Sim, um ataque de sinusite me inutilizou por alguns dias. E me impediu de assistir à pilha de filmes bons e/ou interessantes que estão entrando, pois o Oscar de 2015 está bem forte.
Também não falei de certos filmes que já havia comentado na época da mostra, como “Foxcatcher”, que me parece precioso. E também não falei dos que só entraram agora, como “Dois Dias, Uma Noite”, filme dos belgas Dardenne que achei bem mais ou menos, e “Selma”, que achei menos.
Há algo nele que indica cansaço, como se fosse este o último filme de um ciclo, ou talvez esse momento de transição. O filme anterior também tinha um pouco disso, mas com menor intensidade. Não por acaso são filmes comandados por estrelas: da outra vez, Cécile de France; agora, Marion Cotillard.
Eles jogam o filme no rosto de Cottilard e esperam que ela se vire. Pois bem: ela se vira.
No fim, temos um registro da degradação das relações pessoais e, de certa forma, das pessoas, por conta da longa crise europeia. O mais degradante, me pareceu, é o marido da Cotillard.

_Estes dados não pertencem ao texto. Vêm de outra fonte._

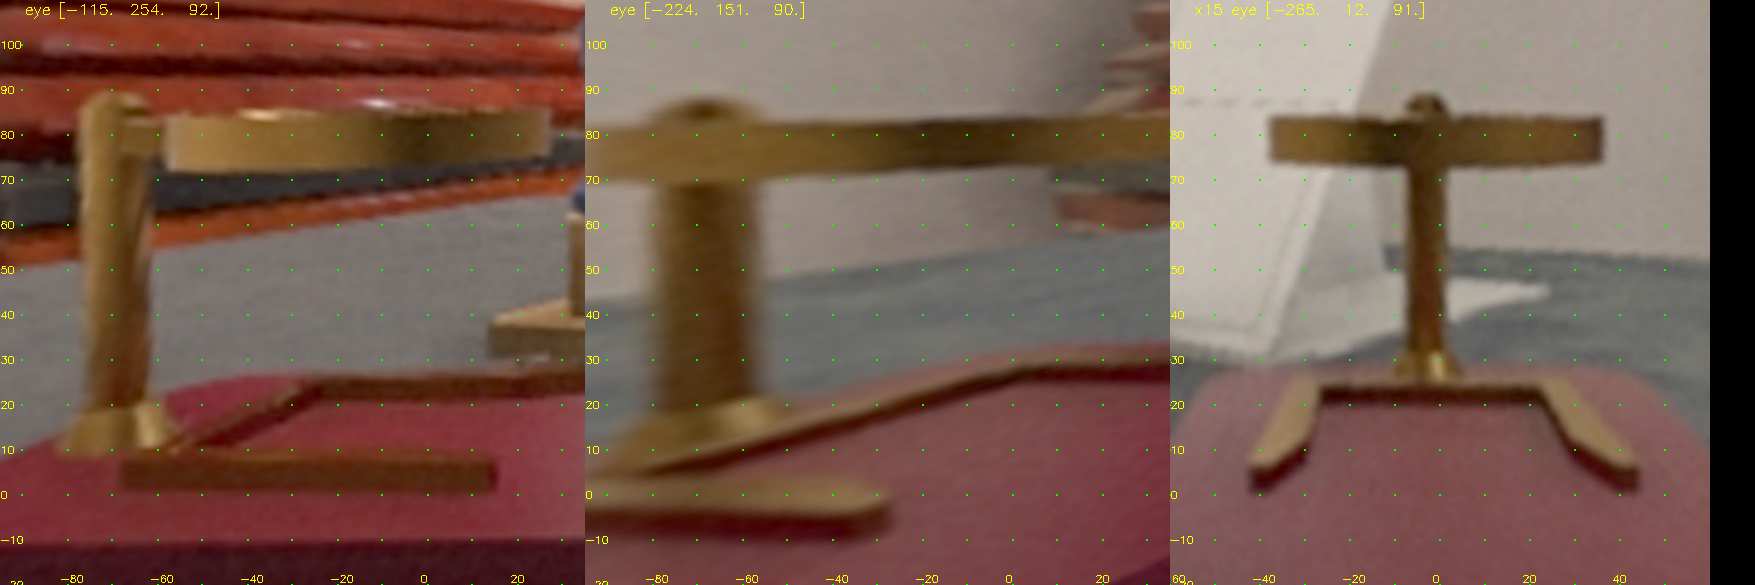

Com “Selma” o problema é de outra ordem. Não dá para ser contra um filme que combate o racismo, que acompanha um momento crítico da luta de Martin Luther King etc. etc.
Mas há um quê (bota quê nisso) de telefilme nisso tudo. Bons atores e tal, mas o filme não sabe se quer ser épico, dramático, grandioso, intimista. Poderia até visitar vários registros e sair forte. O fato, no entanto, é que estamos face a um filme sem cara.
Ninfomaníaca
O melhor da sinusite, porém, foi rever “Ninfomaníaca – Volume 2”. Lars Von Trier, que é um provocador, chegou logo dizendo que era um pornô. Não é bem isso. É talvez bem o inverso disso. Toda essa parte é dedicada a uma espécie de diálogo filosófico entre a ninfomaníaca (Charlotte Gainsbourg, a magnífica) e o assexuado (Stellan Skarsgard, que também é ótimo).
De tudo, lembrei aquela frase de Antonin Artaud: “Le sexe est sombre”. O sexo é sombrio. Ou o sexo é sombra – como se prefira.
O filme vai no sentido contrário da visão da relação sexual como uma facilidade contemporânea. Aliás, todo o problema da moça é, a rigor, equivalente ao do seu interlocutor: ambos não sentem nada sexualmente.
A diferença é que ele se retira do mundo, covarde que é. Enquanto ela busca, todo o tempo. Busca o quê? Sentir a sexualidade, em parte. Mas, mais do que isso, descobrir no parque que visitava com o pai, qual é a sua árvore.
A imagem, quando ela a encontra, é uma das mais belas do cinema recente: a árvore torta, solitária, vergada pelo vento (mas não derrubada), plantada sobre uma rocha…
Não espanta que mate o interlocutor, o sábio vazio. Nós, que somos parte dessa hipocrisia que ela não suporta, até simpatizamos com o pobre homem. Ela não terá a menor complacência com ele. Por que teria?